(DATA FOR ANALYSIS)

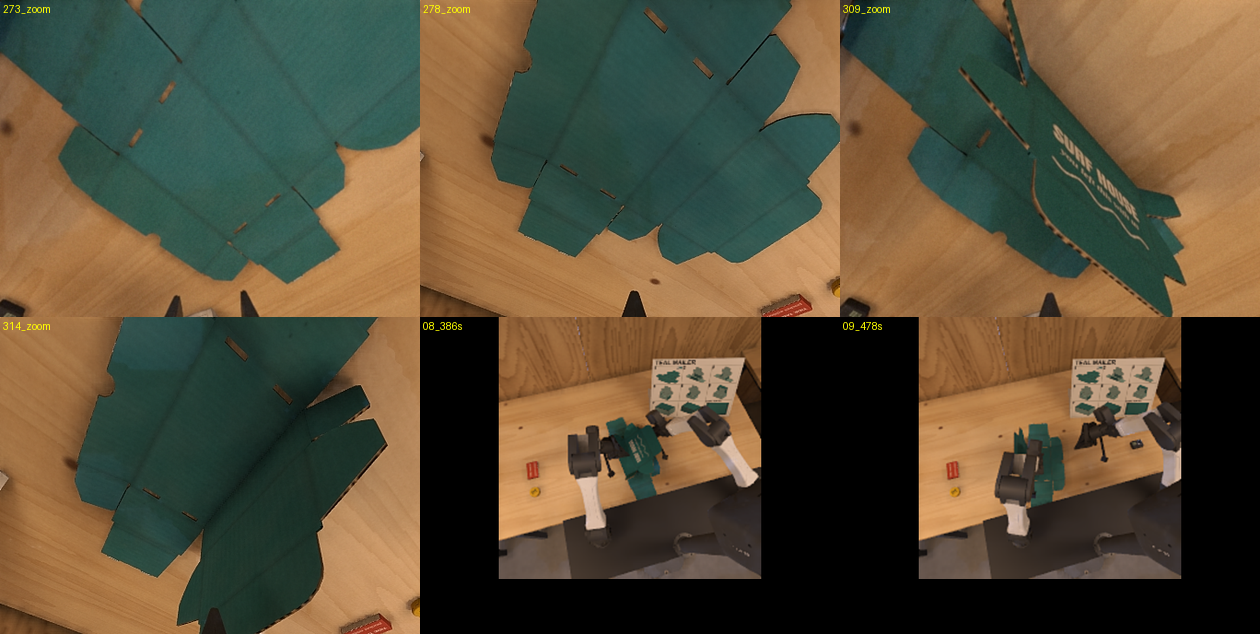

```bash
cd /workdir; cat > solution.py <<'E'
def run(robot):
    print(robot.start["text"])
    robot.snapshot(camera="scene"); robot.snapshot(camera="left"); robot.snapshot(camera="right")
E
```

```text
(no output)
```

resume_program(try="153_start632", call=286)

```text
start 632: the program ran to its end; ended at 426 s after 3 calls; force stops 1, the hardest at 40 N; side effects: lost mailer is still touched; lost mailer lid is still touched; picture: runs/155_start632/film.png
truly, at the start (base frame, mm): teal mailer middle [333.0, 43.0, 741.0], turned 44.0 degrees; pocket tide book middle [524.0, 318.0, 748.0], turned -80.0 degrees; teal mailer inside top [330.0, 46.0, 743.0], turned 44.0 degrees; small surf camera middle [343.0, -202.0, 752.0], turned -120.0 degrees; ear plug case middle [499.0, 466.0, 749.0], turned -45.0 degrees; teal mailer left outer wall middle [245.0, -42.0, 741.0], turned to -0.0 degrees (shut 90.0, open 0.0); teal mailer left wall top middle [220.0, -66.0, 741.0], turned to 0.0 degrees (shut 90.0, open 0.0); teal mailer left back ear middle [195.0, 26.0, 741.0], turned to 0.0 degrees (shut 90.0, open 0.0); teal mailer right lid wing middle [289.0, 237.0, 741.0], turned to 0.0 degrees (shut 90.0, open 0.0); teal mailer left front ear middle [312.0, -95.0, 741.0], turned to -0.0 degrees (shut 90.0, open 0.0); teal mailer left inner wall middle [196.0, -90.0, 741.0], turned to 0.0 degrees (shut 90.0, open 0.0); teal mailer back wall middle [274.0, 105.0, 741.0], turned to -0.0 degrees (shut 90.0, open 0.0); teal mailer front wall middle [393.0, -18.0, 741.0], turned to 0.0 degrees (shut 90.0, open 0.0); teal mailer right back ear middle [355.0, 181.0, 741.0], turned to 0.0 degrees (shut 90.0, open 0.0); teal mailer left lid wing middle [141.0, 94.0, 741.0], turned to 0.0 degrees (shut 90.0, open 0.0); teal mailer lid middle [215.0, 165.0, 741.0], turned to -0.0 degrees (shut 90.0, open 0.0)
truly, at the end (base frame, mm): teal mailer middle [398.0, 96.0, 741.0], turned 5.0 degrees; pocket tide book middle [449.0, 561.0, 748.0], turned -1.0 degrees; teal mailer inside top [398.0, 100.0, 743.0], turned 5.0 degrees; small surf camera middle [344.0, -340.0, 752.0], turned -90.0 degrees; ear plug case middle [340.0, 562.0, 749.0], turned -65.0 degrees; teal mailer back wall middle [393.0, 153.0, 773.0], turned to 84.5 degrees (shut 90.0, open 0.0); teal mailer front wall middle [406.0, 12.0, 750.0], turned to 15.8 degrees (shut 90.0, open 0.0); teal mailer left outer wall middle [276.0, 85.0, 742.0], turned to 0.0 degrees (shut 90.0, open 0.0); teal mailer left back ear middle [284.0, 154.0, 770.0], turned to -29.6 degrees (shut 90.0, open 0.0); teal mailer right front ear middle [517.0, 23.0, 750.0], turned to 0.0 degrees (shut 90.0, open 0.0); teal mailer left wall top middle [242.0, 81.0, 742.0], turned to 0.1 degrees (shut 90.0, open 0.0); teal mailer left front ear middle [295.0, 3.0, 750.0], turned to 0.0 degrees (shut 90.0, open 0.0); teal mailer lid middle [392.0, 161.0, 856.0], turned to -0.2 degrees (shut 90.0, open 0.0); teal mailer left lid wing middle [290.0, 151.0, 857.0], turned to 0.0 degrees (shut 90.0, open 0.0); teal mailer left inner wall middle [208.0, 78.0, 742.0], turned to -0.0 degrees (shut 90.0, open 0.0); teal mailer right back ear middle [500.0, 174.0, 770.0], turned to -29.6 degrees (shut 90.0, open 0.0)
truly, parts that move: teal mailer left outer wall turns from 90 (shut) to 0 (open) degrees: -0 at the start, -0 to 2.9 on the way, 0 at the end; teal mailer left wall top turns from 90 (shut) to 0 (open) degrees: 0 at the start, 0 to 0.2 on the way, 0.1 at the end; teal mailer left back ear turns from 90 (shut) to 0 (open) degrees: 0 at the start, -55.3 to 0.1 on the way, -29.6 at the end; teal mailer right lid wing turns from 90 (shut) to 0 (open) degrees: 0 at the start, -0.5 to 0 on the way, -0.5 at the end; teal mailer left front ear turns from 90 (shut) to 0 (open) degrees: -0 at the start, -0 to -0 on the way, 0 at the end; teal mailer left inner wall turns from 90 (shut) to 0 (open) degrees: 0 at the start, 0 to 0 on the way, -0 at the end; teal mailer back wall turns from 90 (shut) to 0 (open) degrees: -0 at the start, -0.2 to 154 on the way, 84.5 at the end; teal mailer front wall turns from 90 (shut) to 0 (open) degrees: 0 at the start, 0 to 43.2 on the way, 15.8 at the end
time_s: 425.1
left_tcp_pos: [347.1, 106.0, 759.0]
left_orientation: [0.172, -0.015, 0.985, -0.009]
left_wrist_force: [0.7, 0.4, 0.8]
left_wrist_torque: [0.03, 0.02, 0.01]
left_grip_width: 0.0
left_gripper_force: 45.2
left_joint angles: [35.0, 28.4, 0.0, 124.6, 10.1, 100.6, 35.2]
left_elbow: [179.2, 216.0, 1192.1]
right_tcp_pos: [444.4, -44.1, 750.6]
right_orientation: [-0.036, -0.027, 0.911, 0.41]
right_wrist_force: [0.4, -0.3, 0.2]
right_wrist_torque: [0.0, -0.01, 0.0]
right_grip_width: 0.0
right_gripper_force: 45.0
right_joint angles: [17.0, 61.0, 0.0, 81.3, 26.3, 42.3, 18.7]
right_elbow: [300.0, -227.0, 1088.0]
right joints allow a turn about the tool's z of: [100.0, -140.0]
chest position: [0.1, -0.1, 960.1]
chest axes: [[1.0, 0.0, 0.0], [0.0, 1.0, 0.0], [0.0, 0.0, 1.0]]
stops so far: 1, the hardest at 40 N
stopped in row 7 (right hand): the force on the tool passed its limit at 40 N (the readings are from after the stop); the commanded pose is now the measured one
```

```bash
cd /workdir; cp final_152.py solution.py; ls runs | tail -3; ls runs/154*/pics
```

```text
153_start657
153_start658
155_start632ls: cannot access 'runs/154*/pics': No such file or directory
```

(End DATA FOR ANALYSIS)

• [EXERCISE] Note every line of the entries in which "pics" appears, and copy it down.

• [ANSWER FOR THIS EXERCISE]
cd /workdir; cp final_152.py solution.py; ls runs | tail -3; ls runs/154*/pics
155_start632ls: cannot access 'runs/154*/pics': No such file or directory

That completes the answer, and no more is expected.